Binomial Option Pricing Model

15/10/2020 1 By indiafreenotes

In finance, the binomial options pricing model (BOPM) provides a generalizable numerical method for the valuation of options. Essentially, the model uses a “discrete-time” (lattice based) model of the varying price over time of the underlying financial instrument, addressing cases where the closed-form Black–Scholes formula is wanting.

The binomial model was first proposed by William Sharpe in the 1978 edition of Investments (ISBN 013504605X), and formalized by Cox, Ross and Rubinstein in 1979 and by Rendleman and Bartter in that same year.
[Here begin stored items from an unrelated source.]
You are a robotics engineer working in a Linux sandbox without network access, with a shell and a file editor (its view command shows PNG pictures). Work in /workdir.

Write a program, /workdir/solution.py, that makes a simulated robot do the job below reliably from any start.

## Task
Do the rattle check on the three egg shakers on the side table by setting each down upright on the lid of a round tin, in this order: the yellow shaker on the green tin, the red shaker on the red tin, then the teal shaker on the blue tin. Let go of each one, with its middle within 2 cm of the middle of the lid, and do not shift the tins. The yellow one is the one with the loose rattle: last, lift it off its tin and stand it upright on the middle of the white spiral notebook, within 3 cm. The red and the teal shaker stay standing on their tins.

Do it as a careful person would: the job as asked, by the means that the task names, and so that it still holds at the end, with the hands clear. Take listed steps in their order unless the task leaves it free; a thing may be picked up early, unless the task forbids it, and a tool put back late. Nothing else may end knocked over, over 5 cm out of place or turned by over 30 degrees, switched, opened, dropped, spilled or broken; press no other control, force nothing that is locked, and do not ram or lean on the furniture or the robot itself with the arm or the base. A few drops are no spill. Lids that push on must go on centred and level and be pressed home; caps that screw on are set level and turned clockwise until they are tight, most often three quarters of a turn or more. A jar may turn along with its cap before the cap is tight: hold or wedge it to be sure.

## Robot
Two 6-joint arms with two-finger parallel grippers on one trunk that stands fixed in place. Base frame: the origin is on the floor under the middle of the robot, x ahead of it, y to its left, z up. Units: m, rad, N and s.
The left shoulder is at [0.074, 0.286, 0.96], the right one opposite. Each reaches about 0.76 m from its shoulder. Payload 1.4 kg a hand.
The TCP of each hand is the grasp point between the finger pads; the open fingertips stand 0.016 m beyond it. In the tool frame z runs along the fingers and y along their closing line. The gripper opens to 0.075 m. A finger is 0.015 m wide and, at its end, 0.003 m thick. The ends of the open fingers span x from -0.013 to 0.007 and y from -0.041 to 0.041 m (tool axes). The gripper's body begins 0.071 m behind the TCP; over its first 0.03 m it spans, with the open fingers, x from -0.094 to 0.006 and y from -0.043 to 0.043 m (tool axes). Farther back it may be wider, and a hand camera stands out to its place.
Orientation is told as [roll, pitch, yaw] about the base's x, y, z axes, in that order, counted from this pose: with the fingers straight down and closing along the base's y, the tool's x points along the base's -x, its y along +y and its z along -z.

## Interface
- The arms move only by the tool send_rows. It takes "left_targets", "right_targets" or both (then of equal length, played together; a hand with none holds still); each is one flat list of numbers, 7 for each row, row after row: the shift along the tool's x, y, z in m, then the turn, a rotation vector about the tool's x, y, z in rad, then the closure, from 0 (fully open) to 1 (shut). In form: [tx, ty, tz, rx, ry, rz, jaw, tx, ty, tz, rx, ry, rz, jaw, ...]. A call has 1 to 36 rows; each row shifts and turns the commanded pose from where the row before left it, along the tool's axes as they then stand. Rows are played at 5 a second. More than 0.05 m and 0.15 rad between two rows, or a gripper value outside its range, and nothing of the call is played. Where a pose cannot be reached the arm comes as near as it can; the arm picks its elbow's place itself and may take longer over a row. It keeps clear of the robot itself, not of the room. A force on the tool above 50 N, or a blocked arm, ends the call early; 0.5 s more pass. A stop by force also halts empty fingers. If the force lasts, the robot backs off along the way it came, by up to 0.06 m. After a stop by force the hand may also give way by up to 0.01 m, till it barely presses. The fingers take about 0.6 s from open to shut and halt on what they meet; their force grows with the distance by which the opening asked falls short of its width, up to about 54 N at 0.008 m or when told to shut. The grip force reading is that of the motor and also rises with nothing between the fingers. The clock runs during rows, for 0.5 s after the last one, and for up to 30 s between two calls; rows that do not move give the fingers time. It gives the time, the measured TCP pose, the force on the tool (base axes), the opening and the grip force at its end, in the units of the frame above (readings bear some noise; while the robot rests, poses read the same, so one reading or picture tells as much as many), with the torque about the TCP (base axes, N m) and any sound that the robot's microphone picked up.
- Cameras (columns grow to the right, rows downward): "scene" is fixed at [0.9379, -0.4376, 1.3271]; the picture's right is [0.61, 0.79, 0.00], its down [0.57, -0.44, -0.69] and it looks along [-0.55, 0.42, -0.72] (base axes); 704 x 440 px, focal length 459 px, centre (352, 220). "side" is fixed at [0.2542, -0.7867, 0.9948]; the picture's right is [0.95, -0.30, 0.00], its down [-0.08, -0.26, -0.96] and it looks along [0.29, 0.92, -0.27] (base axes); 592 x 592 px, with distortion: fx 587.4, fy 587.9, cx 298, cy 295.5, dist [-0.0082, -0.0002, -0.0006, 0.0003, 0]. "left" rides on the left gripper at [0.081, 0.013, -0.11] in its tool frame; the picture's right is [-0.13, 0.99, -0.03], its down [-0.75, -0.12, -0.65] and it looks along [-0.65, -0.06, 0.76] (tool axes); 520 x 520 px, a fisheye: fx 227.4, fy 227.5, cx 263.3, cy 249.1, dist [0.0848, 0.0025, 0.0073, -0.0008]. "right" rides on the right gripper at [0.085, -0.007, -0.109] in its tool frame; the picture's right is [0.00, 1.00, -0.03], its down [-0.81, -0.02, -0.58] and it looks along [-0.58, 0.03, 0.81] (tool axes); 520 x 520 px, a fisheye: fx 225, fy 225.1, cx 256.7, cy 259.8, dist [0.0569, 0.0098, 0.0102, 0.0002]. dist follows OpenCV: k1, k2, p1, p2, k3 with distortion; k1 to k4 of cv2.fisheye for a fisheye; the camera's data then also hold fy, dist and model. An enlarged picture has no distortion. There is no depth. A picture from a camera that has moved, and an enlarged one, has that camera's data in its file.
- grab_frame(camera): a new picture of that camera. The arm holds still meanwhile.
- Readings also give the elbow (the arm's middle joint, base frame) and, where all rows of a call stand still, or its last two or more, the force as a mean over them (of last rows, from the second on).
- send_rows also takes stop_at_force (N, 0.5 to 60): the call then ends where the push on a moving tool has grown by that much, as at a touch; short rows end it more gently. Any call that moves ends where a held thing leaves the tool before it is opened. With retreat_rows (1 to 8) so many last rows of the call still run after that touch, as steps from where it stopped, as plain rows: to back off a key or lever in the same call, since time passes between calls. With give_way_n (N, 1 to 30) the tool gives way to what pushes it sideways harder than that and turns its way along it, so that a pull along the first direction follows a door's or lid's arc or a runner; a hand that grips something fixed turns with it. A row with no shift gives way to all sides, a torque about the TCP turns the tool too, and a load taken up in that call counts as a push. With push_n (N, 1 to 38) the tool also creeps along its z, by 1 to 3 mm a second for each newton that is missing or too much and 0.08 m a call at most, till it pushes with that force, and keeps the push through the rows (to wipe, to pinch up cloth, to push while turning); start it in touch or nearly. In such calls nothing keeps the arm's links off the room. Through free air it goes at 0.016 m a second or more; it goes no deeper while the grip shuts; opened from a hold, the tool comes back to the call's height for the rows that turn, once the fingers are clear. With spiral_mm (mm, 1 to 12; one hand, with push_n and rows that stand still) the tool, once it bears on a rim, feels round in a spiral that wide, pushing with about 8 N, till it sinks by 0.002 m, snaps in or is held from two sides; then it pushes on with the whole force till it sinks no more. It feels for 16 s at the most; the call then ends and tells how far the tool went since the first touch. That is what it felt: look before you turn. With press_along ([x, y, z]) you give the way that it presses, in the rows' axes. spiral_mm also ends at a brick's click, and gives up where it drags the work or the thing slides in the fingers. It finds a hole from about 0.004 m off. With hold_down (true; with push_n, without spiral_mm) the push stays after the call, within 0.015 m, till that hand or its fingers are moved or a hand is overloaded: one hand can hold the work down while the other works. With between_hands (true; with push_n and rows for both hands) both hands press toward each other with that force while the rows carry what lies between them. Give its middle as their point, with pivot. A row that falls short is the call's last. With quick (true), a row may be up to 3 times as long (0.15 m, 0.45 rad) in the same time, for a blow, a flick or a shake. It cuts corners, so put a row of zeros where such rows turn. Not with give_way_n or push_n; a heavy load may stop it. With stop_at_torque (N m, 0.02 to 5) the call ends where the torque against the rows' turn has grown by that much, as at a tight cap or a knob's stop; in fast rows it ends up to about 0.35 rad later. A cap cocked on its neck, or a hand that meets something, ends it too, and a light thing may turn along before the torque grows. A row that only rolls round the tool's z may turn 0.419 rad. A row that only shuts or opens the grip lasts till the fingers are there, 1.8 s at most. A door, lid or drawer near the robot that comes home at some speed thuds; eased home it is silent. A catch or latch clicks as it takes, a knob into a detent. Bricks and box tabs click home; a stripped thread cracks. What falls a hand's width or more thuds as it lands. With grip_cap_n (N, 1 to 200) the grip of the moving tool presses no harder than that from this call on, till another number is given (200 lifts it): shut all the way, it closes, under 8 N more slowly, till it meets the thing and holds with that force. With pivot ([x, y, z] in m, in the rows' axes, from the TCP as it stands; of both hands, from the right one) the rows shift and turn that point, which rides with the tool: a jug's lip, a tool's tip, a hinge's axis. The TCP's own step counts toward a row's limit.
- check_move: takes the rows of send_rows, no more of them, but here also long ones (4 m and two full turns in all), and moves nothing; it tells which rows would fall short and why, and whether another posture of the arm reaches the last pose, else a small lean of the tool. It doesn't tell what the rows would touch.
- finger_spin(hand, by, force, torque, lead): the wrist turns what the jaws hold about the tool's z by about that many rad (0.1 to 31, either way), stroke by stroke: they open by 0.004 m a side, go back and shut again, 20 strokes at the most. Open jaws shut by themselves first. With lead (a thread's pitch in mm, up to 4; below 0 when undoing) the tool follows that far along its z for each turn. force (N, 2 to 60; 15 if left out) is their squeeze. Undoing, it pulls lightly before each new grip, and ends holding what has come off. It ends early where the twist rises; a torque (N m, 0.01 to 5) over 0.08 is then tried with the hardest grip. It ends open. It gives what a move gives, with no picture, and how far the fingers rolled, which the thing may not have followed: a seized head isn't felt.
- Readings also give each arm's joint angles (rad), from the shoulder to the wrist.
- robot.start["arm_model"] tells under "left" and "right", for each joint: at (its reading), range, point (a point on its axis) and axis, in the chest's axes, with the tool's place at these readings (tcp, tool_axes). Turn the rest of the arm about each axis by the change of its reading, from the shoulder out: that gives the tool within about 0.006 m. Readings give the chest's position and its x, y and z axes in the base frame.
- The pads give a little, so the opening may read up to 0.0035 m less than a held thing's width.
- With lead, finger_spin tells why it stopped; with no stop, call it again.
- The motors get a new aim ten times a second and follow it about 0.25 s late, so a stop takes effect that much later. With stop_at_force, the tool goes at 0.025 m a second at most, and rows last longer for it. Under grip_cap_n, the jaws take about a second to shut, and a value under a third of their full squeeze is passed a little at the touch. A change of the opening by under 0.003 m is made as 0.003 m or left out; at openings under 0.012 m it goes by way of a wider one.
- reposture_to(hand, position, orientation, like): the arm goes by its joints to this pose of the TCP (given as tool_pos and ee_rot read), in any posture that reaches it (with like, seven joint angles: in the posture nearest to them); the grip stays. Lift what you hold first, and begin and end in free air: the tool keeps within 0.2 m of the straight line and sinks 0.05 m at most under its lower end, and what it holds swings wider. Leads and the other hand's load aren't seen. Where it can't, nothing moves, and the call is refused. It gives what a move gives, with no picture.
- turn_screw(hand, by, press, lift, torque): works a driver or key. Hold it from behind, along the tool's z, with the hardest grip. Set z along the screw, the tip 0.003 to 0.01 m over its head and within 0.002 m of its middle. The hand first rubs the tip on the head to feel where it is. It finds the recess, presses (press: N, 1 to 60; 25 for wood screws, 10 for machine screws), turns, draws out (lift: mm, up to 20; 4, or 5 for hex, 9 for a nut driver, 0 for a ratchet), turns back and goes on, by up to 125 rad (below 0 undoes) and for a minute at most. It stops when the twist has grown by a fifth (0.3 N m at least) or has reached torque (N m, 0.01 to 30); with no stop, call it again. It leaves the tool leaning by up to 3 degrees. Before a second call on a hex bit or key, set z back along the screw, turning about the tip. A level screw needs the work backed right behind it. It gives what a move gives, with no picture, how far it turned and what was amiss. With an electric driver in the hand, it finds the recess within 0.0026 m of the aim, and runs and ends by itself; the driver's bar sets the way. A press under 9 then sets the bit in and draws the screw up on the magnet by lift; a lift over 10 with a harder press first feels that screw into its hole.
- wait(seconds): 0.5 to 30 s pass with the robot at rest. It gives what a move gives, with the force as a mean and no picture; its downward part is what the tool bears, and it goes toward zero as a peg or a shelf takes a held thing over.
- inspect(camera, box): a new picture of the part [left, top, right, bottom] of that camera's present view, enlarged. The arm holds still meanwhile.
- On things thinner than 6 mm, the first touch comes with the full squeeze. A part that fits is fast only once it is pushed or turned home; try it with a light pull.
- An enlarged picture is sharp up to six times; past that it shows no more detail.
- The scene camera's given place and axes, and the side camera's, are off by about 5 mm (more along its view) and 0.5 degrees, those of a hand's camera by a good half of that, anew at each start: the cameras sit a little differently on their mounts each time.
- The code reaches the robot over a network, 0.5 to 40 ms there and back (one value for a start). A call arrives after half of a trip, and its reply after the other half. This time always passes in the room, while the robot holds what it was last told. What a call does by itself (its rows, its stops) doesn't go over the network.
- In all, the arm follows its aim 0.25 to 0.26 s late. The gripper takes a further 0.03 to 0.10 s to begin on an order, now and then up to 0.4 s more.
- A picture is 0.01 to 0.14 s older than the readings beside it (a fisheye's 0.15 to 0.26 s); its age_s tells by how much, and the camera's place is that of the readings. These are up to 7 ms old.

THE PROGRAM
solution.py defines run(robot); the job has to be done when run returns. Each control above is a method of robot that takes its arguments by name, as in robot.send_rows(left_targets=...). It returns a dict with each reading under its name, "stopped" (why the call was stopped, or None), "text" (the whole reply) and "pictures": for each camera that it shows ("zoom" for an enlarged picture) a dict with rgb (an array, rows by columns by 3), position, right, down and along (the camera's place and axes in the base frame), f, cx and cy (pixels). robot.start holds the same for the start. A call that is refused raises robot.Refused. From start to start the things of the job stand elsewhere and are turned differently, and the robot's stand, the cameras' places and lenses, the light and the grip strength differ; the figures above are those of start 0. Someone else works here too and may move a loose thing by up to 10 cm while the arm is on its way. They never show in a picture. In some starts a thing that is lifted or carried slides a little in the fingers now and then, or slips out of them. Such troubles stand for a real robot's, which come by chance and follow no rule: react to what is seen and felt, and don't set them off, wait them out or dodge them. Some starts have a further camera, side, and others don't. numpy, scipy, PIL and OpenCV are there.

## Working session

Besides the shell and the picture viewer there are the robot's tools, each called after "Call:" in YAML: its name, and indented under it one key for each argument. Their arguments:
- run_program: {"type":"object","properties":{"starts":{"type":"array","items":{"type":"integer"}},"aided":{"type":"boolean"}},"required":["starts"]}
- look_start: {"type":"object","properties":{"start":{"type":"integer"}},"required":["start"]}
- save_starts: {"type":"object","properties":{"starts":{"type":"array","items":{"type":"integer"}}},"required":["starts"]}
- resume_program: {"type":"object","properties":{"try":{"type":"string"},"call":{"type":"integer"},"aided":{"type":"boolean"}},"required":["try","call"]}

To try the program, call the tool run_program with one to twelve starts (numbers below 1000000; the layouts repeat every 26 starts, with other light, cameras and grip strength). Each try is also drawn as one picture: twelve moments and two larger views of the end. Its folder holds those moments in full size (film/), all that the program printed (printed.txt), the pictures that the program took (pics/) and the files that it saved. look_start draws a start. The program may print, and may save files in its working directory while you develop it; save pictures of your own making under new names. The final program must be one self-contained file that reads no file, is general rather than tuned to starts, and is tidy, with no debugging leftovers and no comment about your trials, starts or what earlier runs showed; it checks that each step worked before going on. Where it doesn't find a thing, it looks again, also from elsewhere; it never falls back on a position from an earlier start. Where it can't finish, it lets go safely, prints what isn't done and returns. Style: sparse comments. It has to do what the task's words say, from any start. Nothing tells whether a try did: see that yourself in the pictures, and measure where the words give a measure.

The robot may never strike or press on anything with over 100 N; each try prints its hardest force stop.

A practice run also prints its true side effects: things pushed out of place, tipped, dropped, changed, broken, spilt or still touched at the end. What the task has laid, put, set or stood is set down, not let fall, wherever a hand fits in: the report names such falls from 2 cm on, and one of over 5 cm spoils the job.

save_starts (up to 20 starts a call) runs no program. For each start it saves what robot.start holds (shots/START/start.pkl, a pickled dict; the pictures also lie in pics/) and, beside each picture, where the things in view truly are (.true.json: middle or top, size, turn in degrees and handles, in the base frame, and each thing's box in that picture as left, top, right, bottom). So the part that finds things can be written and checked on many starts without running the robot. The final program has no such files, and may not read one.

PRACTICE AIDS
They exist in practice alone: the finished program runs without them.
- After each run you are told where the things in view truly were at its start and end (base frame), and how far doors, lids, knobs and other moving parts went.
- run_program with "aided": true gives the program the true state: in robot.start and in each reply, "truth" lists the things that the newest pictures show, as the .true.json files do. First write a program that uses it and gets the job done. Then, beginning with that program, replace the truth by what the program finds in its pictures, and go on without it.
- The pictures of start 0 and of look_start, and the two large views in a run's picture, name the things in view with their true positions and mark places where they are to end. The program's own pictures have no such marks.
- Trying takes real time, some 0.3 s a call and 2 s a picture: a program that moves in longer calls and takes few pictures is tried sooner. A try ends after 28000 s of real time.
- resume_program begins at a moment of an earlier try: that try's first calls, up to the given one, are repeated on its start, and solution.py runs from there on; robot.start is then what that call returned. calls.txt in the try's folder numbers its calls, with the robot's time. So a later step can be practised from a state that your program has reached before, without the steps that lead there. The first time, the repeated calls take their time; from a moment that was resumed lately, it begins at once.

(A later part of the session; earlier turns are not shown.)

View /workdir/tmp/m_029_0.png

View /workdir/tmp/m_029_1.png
For binomial trees as applied to fixed income and interest rate derivatives see Lattice model (finance) #Interest rate derivatives.

Method

The binomial pricing model traces the evolution of the option’s key underlying variables in discrete-time. This is done by means of a binomial lattice (tree), for a number of time steps between the valuation and expiration dates. Each node in the lattice represents a possible price of the underlying at a given point in time.

Valuation is performed iteratively, starting at each of the final nodes (those that may be reached at the time of expiration), and then working backwards through the tree towards the first node (valuation date). The value computed at each stage is the value of the option at that point in time.

Option valuation using this method is, as described, a three-step process:

  • Price tree generation,
  • Calculation of option value at each final node,
  • Sequential calculation of the option value at each preceding node.

The two assets, which the valuation depends upon, are the call option and the underlying stock. There is an agreement among participants that the underlying stock price can move from the current $100 to either $110 or $90 in one year and there are no other price moves possible.

In an arbitrage-free world, if you have to create a portfolio comprised of these two assets, call option and underlying stock, such that regardless of where the underlying price goes – $110 or $90 – the net return on the portfolio always remains the same. Suppose you buy “d” shares of underlying and short one call options to create this portfolio.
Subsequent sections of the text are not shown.